Washington scablands: Hundreds of square miles of Washington
State were gouged by the great Missoula Floods 15,000 years ago.

Shutterstock

After teaching geology at the University of Washington for a decade, I had become embarrassed that I hadn’t yet seen the deep canyons where tremendous Ice Age floods scoured down into solid rock to sculpt the scablands. So I decided to help lead a field trip for students to see the giant erosion scars on the local landforms.

We drove across the Columbia River and continued eastward, dropping into Moses Coulee, a canyon with vertical walls of layered basalt. We gathered the students on a small rise and asked them how the canyon had formed. They immediately ruled out wind and glaciers. The valley was not U-shaped like a typical glacial valley, and none of us could imagine how wind might gouge a canyon out of hard basalt. But neither were there rivers or streams. After a while I pointed out that we were standing on a pile of gravel. I asked how the rounded granite pebbles came to be there when the closest source of granite lay over the horizon. Silence.

Hiking through eastern Washington canyons littered with exotic boulders is a standard field trip for beginning geologists. It takes a while to register what you see. A dry waterfall hundreds of feet high in the middle of the desert. Giant potholes where no river flows today. Granite boulders parked in a basalt canyon. Gradually the contradictions fall into place and a story unfolds. Where did wayward boulders the size of a car or house come from? What was the source of the water that moved them around and carved the falls? Today, even novice geologists can conjure up eastern Washington’s giant floods.

Long before the discovery of the scablands, geologists dismissed the role of catastrophic floods in interpreting European geology. By the end of the 19th century such ideas not only were out of fashion but were geological heresy. When J Harlen Bretz uncovered evidence of giant floods in eastern Washington in the 1920s, it took most of the 20th century for other geologists to believe him. Geologists had so thoroughly vilified the concept of great floods that they could not believe it when somebody actually found evidence of one.

Bretz was a classic field geologist and a controversial figure throughout his career. In 1925 he presented the story of the region’s giant floods, seeing what others at first could not—and then would not—see. He spent his lifetime piecing together the story of how a raging wall of water hundreds of feet high roared across eastern Washington, carving deep channels before cascading down the Columbia River Gorge as a wall of water high enough to turn Oregon’s Willamette Valley into a vast backwater lake.

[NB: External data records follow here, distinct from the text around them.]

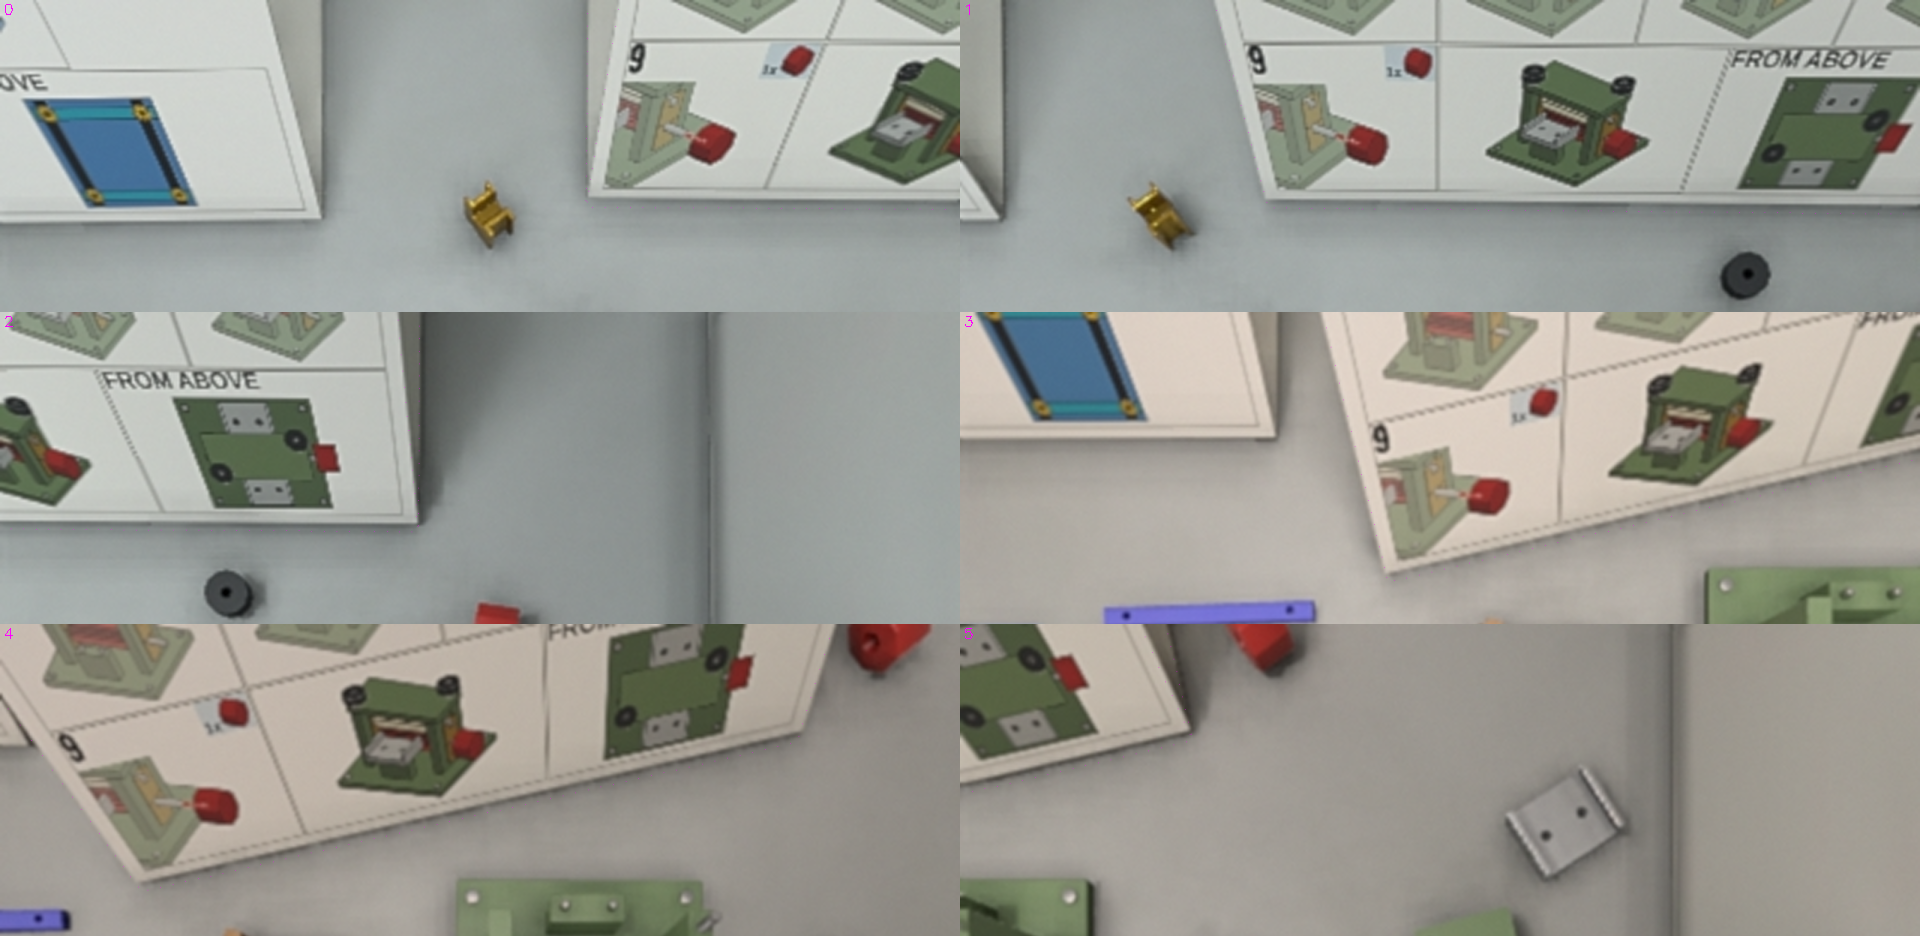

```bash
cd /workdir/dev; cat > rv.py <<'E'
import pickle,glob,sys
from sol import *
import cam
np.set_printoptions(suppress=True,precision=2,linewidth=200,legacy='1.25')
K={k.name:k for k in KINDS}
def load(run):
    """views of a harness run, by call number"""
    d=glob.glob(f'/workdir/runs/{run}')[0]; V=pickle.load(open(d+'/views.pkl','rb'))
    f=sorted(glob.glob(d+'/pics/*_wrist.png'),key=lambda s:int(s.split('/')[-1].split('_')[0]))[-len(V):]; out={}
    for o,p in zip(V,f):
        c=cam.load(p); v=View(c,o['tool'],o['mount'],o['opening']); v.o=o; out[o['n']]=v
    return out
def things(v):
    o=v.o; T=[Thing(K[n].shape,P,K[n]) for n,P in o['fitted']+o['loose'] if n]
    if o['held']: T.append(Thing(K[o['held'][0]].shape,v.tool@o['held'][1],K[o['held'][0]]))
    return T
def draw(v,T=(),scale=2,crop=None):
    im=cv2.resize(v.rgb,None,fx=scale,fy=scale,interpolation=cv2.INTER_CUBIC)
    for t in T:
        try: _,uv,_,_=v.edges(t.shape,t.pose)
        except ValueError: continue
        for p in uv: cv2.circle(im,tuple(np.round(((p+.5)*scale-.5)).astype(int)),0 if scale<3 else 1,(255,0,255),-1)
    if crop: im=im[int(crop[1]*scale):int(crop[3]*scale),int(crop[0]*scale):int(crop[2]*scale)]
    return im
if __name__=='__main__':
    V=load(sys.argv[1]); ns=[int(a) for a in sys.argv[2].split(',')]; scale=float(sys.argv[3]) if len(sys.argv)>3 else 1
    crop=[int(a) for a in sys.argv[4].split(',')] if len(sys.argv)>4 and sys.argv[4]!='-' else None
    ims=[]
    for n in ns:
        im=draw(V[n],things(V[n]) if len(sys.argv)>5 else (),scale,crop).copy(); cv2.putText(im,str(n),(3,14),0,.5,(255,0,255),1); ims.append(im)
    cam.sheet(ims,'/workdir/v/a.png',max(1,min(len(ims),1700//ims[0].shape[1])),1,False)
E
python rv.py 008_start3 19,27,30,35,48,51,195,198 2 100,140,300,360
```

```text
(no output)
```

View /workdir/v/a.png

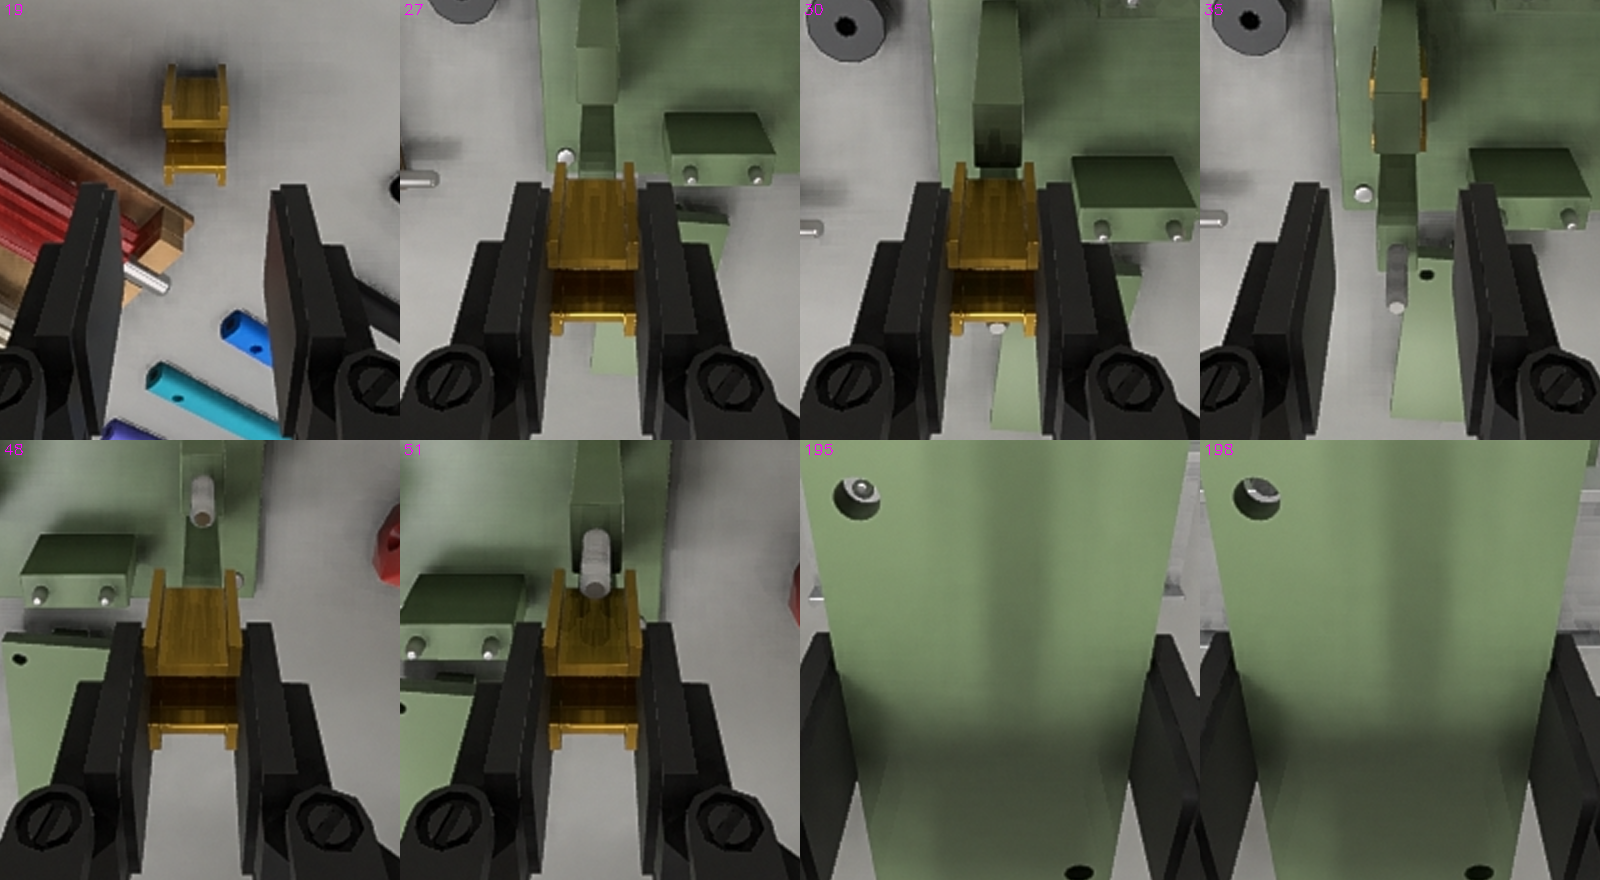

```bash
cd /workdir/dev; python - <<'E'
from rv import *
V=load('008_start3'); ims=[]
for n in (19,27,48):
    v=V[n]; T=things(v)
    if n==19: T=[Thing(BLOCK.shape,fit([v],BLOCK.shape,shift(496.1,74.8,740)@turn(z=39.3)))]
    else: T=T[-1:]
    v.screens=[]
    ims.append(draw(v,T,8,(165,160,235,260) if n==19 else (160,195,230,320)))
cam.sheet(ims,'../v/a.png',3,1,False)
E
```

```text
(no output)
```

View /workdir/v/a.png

Bretz found exotic granite boulders perched on basalt cliffs hundreds of feet above the highest recorded river level. In the scablands, a desolate region stripped of soil, he came across dry waterfalls and potholes hundreds of feet above the modern river. Gigantic gravel bars deposited within dry valleys implied deep, fast-flowing water. Streamlined hills rose like islands, extending more than 100 feet above the scoured-out channelways.

He realized the chaotic landscape had been carved by an enormous flood that chewed deep channels through hundreds of feet of solid basalt. The ancient flood deposited an enormous delta around Portland, Oregon, backing up flow into the Willamette Valley. The waters, he eventually realized, could have come from catastrophic drainage of Lake Missoula, an ancient, glacier-dammed lake in western Montana.